The Japanese Railway Trick That Could Make You Better at Everything
A Japanese railway safety system from the early 1900s reduced errors by 85% — and it turns out the same technique can help you stay focused in everyday life. Plus: why positivity wins, and why where you sleep matters.
In My Mind #23
This week: positivity, where you work and sleep, and what Japanese train drivers can teach us about paying attention.
Positivity wins more, even if there's reason to be negative
With everything in life we have the opportunity to look at it from a positive or negative mindset. For there are no things that are objectively bad and there are no things that are objectively good. It is merely our appraisal of the situation that labels it as good or bad.
With this in mind we should try and engage with everything in life with a positive mindset. Henry Ford is quoted as saying, "Those who believe they can do something and those who believe they can't are both right." What he's saying is that it's the belief that you're able to do it that tends to push you towards actually achieving something. The contrary is true as well. If you believe you can't do it then you tend not to achieve the thing.
This isn't purely down to the belief itself but it's down to how you appraise challenges in the lead up to achieving something. It's very rare that things we plan to do happen exactly the way that we planned them. There tend to be hiccups, bumps in the road, and challenges that we have to go through in order to achieve. If you approach all of these challenges with an optimistic mindset from the get-go, you are more likely to take that challenge on board, push through, and get out the other side. If you go into those challenges with a negative mindset, you are more likely to think: "Why is this always happening to me? Is it really worth the challenge? Should I just give up now?" That is why both people are correct.
There is a specific location for everything
Our brains enjoy having rules to follow. One of those rules is the context of where things happen, where activities happen. For example we travel to work, we complete work at the office, and then we come home and we rest. This is why if you try to work from home from your bed, the quality of your work is a lot lower than if you had a workplace even in the home, such as a home office. This is because there should be a place for everything and that place can be specific for you. One person's sofa might be where they read, while another person's sofa might be where they rest.
Part of the reason why technology in bed is so damaging is because every time that you are lying in bed on your phone scrolling through social media, you're diluting the signal to your brain that the bed is where you rest and where you sleep. Every time that you pick up your phone you are signalling to your brain that it's okay to be on your phone in bed and so over time you have more urges to pick up your phone when you are lying in bed as opposed to falling asleep as you probably once did.
There was a study completed with people suffering from insomnia. They were told that they were only allowed to get into bed when they felt tired and if they stayed in bed for more than 10 minutes without falling asleep they had to get up, leave the room, go somewhere else until they felt tired again, then go back to bed, and the process followed again and again. Eventually the people that were part of the study who were previously struggling with insomnia were able to re-associate bed with sleep and so were able then to start sleeping better.
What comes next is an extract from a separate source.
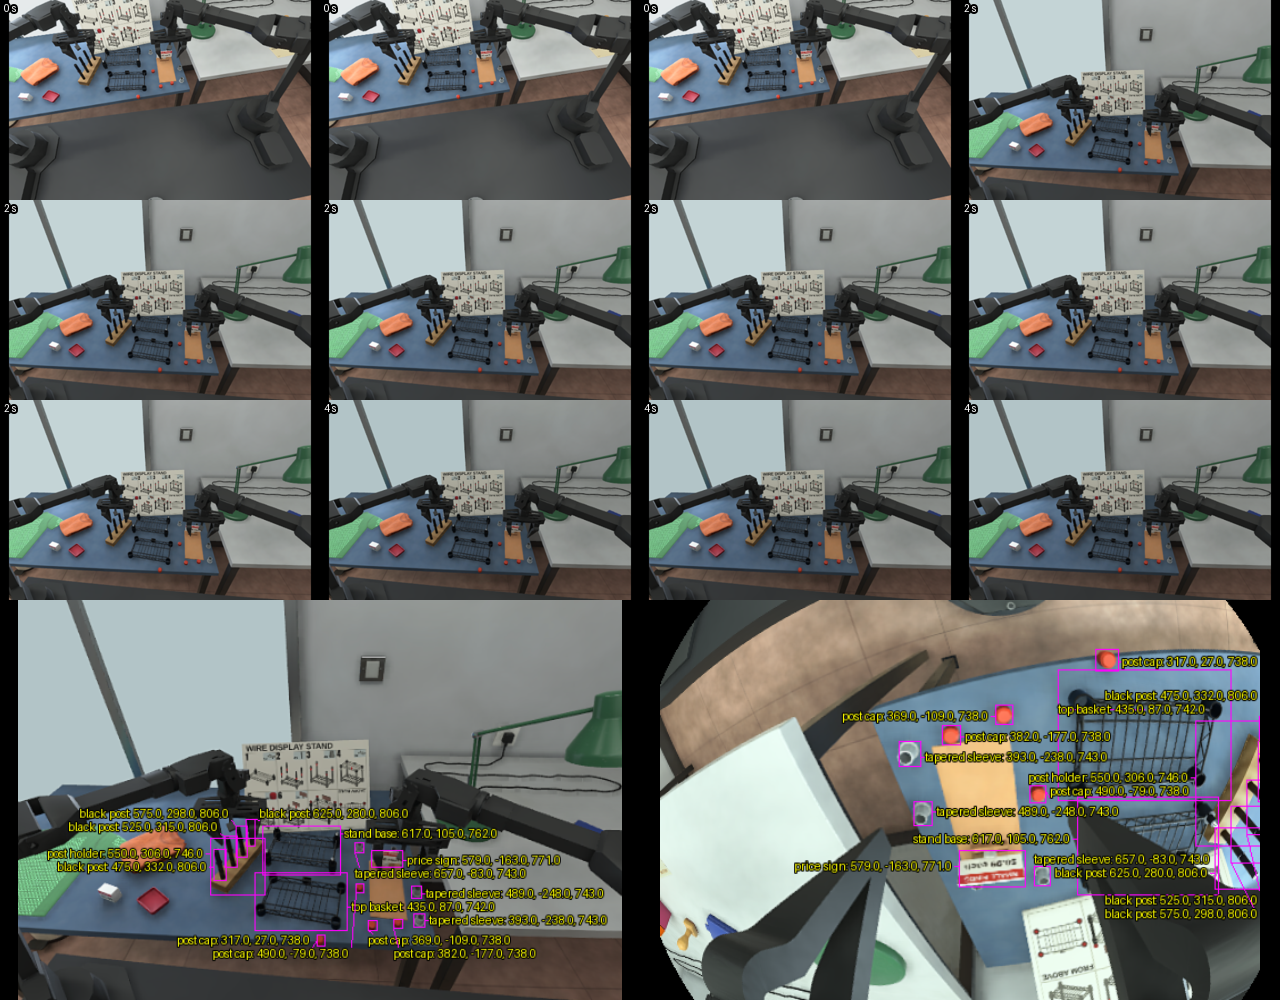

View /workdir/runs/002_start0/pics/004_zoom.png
The point and call safety system
The point-and-call system is something that was brought into Japan's railways in the early 1900s. It's used as a method to stop accidents and mistakes from happening because people aren't fully engaged in the task that they're doing. The way that it works is they point at the thing that they're going to be engaging with. They call it out for what it is and then they enact the action. For example a train driver might point at his controls as he engages with them, as well as pointing at signs and indicators outside of the train. By pointing using visual aids and calling them out using auditory senses, you engage fully with the thing that you're doing.
Imagine your route to work. You may have driven it a hundred times. You may have driven it a thousand times. Over the past seven days, can you point out anything specific about the route that you took? Probably not because it's so ingrained into your everyday life that it just comes and goes without much thought at all. You've become numb to what that route is and therefore you don't have to pay full attention to it. You're able to switch off slightly while you're driving because you know the route that you're taking but is that the safest way of driving? Someone could jump out in front of you at any point, an animal could run across the road - suddenly your brain is back engaged but had it been engaged from the start you might have spotted the animal from further away and been able to slow down accordingly. By using the point and call safety system, the Japanese railways were able to reduce errors by 85% and cut accidents by 30% simply by taking an action from being unconscious to being conscious.
Try it tomorrow on your way to work. Rather than just driving the same route that you always do, disengaging or listening to the radio, call out everything that you do. I'm now turning right. I'm now indicating to go round the roundabout. There is a roundabout coming up in 100 m. See how much more engaged you are with the route that you're taking and the driving that you're doing. I'd be interested to see what your experience of this is and whether you find it helpful or not.